Als Luther später nach seinem Verhör durch Kardinal Kajetan aus Augsburg mit seinem Unterstützer und Freund Johann (Uwe Kreusel) flieht, seilt sich der Reformator aus dem Publikumsbereich von der Bühnendecke ab. Kurzzeitig stockt der Atem, weil es ein unerwartet gewagter Stunt ist. Luther-Darsteller Stoll spielt hier mit ganzem Körpereinsatz, was er beim Aufkommen auf dem Boden mit Schmerzen bezahlt. Das Abseilen missglückt ein Stück weit, die Vorrichtung verhakt sich. Schönblick-Direktor Martin Scheuermann sieht den perfekten Moment gekommen, eine Pause auszurufen.
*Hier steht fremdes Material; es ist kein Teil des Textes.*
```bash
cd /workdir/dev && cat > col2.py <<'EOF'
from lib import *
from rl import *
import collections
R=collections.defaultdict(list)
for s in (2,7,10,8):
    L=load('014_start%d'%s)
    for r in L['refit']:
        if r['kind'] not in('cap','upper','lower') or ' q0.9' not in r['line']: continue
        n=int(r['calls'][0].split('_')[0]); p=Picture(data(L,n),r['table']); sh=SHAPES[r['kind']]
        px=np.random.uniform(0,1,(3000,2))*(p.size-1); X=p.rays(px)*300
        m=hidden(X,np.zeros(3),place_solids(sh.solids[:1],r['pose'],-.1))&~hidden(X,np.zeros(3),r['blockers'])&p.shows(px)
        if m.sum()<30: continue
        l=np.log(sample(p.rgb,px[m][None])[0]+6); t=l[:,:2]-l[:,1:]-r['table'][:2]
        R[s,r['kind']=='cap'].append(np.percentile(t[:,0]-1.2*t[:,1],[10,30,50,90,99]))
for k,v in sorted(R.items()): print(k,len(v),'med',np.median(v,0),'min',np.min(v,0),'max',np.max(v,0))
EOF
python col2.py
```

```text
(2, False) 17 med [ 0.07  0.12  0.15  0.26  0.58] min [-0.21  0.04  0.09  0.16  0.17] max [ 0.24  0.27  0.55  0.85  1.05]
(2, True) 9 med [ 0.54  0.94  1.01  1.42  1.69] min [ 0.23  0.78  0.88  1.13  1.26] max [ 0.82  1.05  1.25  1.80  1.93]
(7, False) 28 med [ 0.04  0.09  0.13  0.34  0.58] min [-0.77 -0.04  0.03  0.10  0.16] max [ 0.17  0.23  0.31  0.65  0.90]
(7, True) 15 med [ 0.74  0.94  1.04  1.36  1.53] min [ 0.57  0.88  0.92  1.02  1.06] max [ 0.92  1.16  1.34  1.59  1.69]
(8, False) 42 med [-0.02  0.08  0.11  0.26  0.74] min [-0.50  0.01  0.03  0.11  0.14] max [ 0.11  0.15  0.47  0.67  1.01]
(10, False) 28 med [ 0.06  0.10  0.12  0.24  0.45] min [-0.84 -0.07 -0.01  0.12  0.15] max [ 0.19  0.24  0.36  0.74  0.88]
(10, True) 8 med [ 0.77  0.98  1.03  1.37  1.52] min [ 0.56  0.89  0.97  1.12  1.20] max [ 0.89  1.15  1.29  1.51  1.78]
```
„Höllenfeuer“ besitzt zahlreiche erinnerungswürdige Momente. Dazu zählt auch ein Monolog Luthers, der am Bühnenrand in blaues Licht getaucht ist: Er berichtet unter anderem von der rauen Kleidung, die er im Kloster zur Selbstgeißelung getragen hat. Visuell beeindruckend sind die Szenen um König Karl V. (der erst 18-jährige Tim Oberndörfer) auf dem Reichstag zu Worms, wo Luther nach der Exkommunizierung durch den Papst angehört wird. Die zahlreichen Statisten und die wunderbaren Kostüme demonstrieren noch einmal, welcher Aufwand in diese Theaterproduktion geflossen ist.

„Höllenfeuer – Luther, der Rebell“: Weitere Aufführungen sind im Forum des Christlichen Gästezentrums Schönblick in Schwäbisch Gmünd am 21. Oktober (19 Uhr), am 22. Oktober (15 & 19.30 Uhr) sowie am 31. Oktober (19.30 Uhr) zu sehen.